Supporting grassroots effectively: You can give to the most effective charity in your community, even if none of them have “data”

First, I want to say that this is not a post about how you should give. This is a post about spreading EA values in the non-EA community. It’s about how even if you can’t spread every EA value to every person, everyone can do good better. Without further ado...

Cost-effective giving relies on evidence

If you’re here, you know that a lot of people give to charities without doing research or considering impact data. Maybe they give based on “My friend runs it,” or “My sister was affected by this issue.” Maybe before you were an EA, this was also how you gave.

But no longer! Now you give to the charities with the Highest Cost-Effectiveness, not just in your community but In The World. And you know their cost-effectiveness because the charity collected lots of Data in the form of Numbers.

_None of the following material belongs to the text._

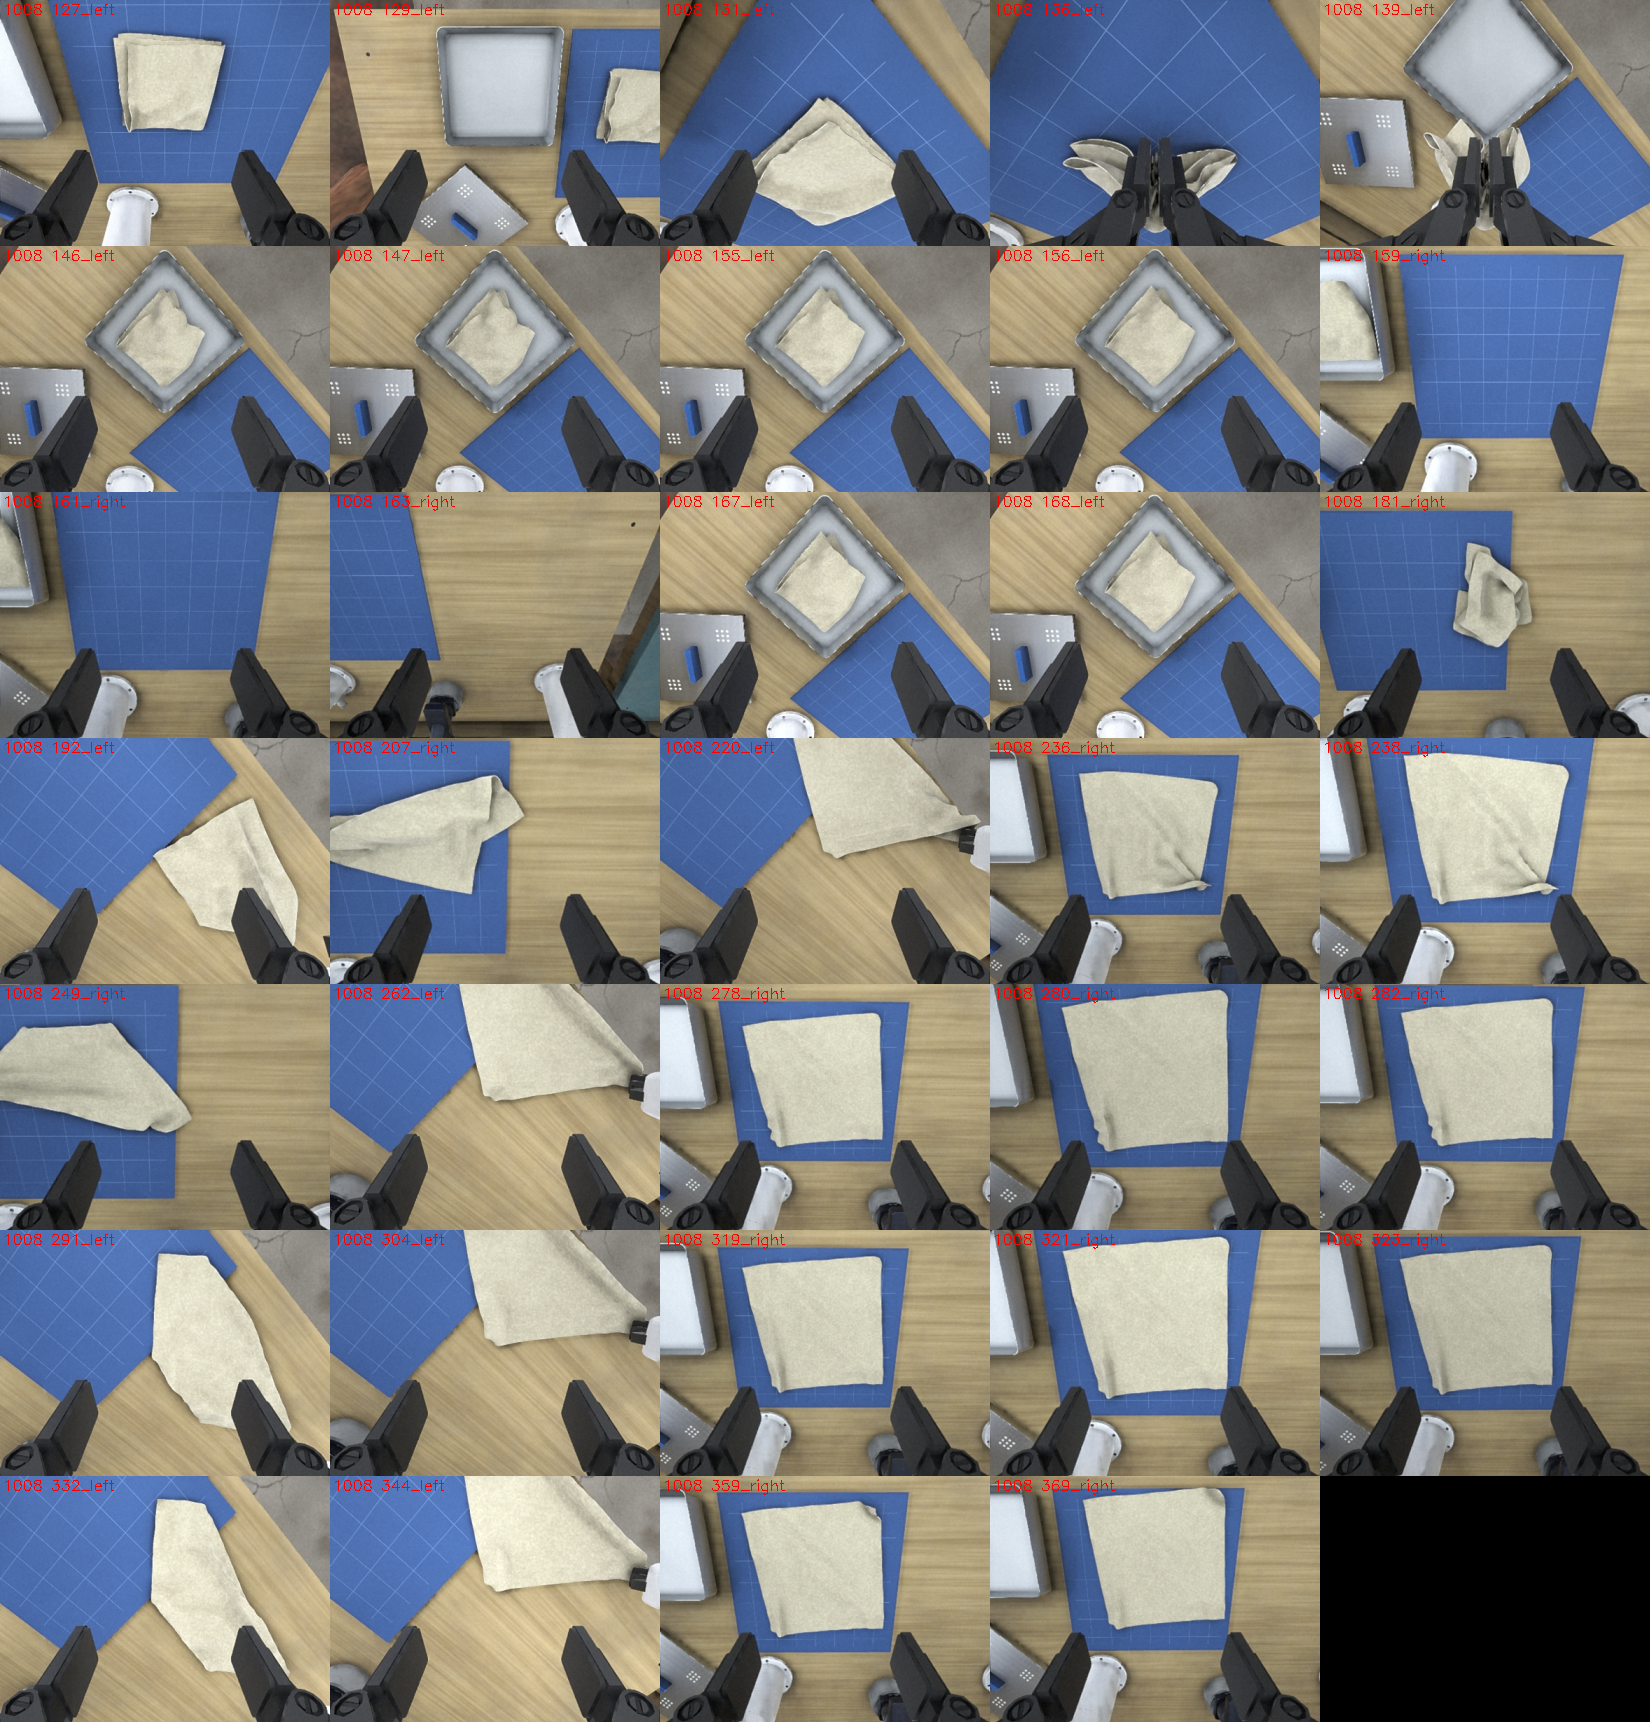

If you’re here, I doubt you have a large portion of your budget directed toward unquantified grassroots efforts in your community. But there’s a good chance you’ve talked to someone outside of EA who does. (If you haven’t, your community-building might be stuck in a bubble.) I bet you’ve wondered how you can possibly spread EA ideas to someone with that focus. I’m here to tell you that you can.

At my last non-profit, I gave the communications coordinator a copy of Doing Good Better. “This is cool stuff,” she said, “but we work with a lot of people in Indigenous communities who don’t do quantitative monitoring and evaluation. They want to give within their communities. But does it make sense to talk to them about effective giving at all?

Yes.

The best evidence about grassroots charities might not be quantitative

No matter where, small communities dominated by grassroots initiatives have a couple of problems when it comes to quantitative data.

  1. Collecting quantitative data on your impact takes time, human resources, an understanding of methodology, and money. Small, poor, or rural communities don’t always have these resources.

  2. Under the right conditions, you might have good reasons to trust expert testimony more than quantitative data.

What reasons are those? Expert testimony is a form of evidence with pros and cons, just like quantitative data. In ideal conditions, I won’t tell you it’s a better form of evidence...

Hierarchy of evidence - Physiopedia

But what if you’re trying to compare among a group of initiatives with much longer and richer history of informal observation than written/​recorded data? What if you’re comparing among a group of initiatives with a lot of intangible effects that couldn’t be included in a model unless you had a lot of resources to spend on modelling?

Then, I think the expert testimony of a long-time community leader who has been watching the initiatives in your community for 70 years, and has talked to the people who have been affected by every initiative that is being run in that community, is a form of evidence you should use. It’s evidence that’s a hell of a lot more valuable than “My friend runs it,” or “My sister was affected by this issue.” Community leaders can tell you what intervention is helping the most people better than you can surmise on your own.

Community leaders in small, old, tight-knit communities (whether it’s Indigenous communities in Canada like my colleague interfaces with, or rural communities in the US, or villages in Uganda like Anthony Kalulu supports) have not only their own lifetime of experience to draw from, but also the experience passed down from generations of community leaders before them, perhaps for centuries or millennia. If you ask them what works, they could give you a better, more reliable answer than a quantitative model—if the only quantitative model they have access to has but a few months’ worth of data collected under questionable conditions.

So if you’re talking to someone who doesn’t think they can consider effective giving when they support their community because of a lack of quantitative data, tell them this: non-quantitative evidence is evidence. It can tell you more about the cost-effectiveness within a group of grassroots organizations than not using evidence at all. And that can help you make effective giving decisions to the most effective grassroots initiatives in your community!

Is this EA enough?

Look, not everyone is an EA. Not everyone has bought into every EA principle. And I’m not going to force them to. If someone can adopt the idea of caring about cost-effectiveness, even if they only apply this to their community and don’t adopt the idea of giving to the very most in-need people in the world, that’s an idea worth spreading.

It’s an idea that as EAs, we should spread. When we are doing community building, we are not just trying to get people to identify as EAs. We are trying to get them to adopt one or more principles that help them do good better with their money and time.

I am not asking you to start giving to grassroots organizations in place of organizations with lots of monitoring and evaluation behind them.

But when you’re talking to someone who wants to focus on supporting their community, don’t cast judgment on them for not immediately adopting a global lens and every other EA value. And don’t exclude them from the effective giving conversation just because their community doesn’t have data-driven projects. The wisdom of their community leaders can be a powerful kind of evidence for them to look to so they can increase the effectiveness of their giving.